The Gray Foundation operates under an explicitly invitation-only model — this is the single most important fact any prospective grantee must internalize before investing time in pursuit. Both its BRCA research and NYC youth funding streams share the same structural requirement: organizations and researchers do not apply; they are selected. For BRCA science, the Foundation periodically issues requests for proposals (RFPs) distributed to the cancer research community, and unsolicited proposals are not reviewed. For NYC youth initiatives, organizations must be invited to submit a proposal, after which Foundation staff schedule a meeting and/or site visit.
This architecture reflects the founders' giving philosophy. Mindy and Jon Gray — she a University of Pennsylvania graduate whose sister Faith Basser died at age 44 from BRCA-related ovarian cancer, he the President and COO of Blackstone and Chair of Hilton Worldwide — built a foundation that identifies promising initiatives and supports exceptional leaders rather than fielding open competitions. The result is a portfolio of deep, multi-year institutional partnerships rather than transactional one-time grants: Penn has received 45 grants totaling $50.6 million; Harvard 24 grants totaling $9.2 million; Dana-Farber 16 grants totaling $8.7 million.
For BRCA researchers, the path to funding runs through established academic and scientific networks. The Foundation's research partners are concentrated at Penn, Harvard/HMS/MGH, Dana-Farber, Yale, NYU, Johns Hopkins, MIT, Cleveland Clinic, Mayo Clinic, and UT Health San Antonio. Chief Science Advisor Chi Van Dang — former CEO of Ludwig Cancer Research and Bloomberg Distinguished Professor — signals the caliber of scientific leadership the Foundation expects. Being affiliated with or publishing in active collaboration with these anchor institutions substantially increases visibility when RFPs are released.

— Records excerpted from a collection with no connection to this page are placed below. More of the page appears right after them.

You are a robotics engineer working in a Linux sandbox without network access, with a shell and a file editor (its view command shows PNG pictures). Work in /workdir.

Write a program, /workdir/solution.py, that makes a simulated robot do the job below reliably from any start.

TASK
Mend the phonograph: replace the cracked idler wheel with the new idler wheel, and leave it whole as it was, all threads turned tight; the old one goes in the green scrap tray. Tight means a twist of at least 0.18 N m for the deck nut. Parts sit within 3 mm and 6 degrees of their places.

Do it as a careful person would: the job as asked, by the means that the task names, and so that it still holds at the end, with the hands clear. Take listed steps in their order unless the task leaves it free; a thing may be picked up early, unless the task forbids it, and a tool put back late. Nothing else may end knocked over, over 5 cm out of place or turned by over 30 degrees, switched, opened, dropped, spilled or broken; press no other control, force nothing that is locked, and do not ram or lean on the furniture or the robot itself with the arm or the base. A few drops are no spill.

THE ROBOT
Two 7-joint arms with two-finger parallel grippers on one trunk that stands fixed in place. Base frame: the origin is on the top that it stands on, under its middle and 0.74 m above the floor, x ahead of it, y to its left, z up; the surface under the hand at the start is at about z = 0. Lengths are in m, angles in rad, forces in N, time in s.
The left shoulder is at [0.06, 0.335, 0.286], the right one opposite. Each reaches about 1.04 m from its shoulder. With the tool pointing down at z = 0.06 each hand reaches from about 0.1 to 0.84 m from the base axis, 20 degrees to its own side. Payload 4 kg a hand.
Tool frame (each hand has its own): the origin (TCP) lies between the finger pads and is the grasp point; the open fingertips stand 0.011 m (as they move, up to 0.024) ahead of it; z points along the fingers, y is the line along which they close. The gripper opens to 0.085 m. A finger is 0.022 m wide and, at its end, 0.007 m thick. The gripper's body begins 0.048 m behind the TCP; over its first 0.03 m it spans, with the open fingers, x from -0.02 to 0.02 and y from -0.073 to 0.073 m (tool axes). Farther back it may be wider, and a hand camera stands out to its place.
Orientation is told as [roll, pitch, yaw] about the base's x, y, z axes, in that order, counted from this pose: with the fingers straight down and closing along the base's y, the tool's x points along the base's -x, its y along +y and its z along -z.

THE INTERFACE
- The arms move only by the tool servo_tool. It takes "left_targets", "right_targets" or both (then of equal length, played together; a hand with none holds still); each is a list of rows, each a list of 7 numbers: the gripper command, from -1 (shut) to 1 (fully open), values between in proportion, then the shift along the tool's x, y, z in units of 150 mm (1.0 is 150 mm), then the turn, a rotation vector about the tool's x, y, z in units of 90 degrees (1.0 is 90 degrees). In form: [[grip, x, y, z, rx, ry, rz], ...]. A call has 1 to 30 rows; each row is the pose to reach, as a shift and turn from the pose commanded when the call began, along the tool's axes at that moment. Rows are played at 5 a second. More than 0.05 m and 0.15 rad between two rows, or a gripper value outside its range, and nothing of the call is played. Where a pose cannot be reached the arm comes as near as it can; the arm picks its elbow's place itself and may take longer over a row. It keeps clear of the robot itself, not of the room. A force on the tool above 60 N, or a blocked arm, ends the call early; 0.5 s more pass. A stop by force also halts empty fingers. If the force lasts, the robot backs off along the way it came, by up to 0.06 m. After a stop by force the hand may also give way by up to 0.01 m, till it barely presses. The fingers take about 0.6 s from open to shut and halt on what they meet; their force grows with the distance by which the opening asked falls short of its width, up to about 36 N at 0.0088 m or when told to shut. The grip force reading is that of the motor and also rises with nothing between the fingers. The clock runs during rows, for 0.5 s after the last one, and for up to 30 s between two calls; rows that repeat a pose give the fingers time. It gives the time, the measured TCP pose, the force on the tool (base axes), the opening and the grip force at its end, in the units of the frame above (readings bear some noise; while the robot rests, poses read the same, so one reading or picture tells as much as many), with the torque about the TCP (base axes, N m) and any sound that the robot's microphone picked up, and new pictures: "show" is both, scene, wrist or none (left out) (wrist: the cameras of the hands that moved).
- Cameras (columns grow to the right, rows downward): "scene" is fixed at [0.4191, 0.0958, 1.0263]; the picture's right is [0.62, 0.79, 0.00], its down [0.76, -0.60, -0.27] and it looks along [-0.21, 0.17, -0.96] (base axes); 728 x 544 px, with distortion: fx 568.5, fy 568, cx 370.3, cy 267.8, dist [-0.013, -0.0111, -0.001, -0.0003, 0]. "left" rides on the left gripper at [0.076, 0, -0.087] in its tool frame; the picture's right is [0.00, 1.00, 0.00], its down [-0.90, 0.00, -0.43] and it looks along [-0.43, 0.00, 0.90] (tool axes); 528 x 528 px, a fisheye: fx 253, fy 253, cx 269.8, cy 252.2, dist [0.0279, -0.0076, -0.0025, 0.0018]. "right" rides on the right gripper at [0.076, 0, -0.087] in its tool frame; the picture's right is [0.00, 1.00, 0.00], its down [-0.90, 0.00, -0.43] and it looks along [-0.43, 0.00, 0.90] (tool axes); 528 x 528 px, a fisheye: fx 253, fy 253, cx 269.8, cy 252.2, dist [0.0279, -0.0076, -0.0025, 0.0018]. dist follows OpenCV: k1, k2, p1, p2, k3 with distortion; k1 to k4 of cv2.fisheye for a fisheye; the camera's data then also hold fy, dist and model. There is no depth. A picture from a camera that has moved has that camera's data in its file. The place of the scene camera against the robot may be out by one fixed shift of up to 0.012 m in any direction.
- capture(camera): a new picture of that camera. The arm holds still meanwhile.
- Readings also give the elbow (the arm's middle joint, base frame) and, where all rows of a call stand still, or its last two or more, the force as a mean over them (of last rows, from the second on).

For NYC youth organizations, the entry point is relational. CEO Dana Zucker (Harvard MBA, former Teach For America, Bain, Lazard) and President Charissa Fernandez (30+ years in NYC youth education, former Executive Director of Teach For America NYC) reveal what the Foundation values: organizations that pair academic ambition with operational rigor. Current grantee patterns favor both large-scale intermediaries (UNCF, CUNY, Montefiore, Robin Hood) and smaller community anchors with proven track records (Harlem RBI, East Harlem Tutorial Program, Village Academies). First-time prospective partners should study the Foundation's existing portfolio carefully, identify natural adjacencies, and seek warm introductions through current grantees or academic institutional networks.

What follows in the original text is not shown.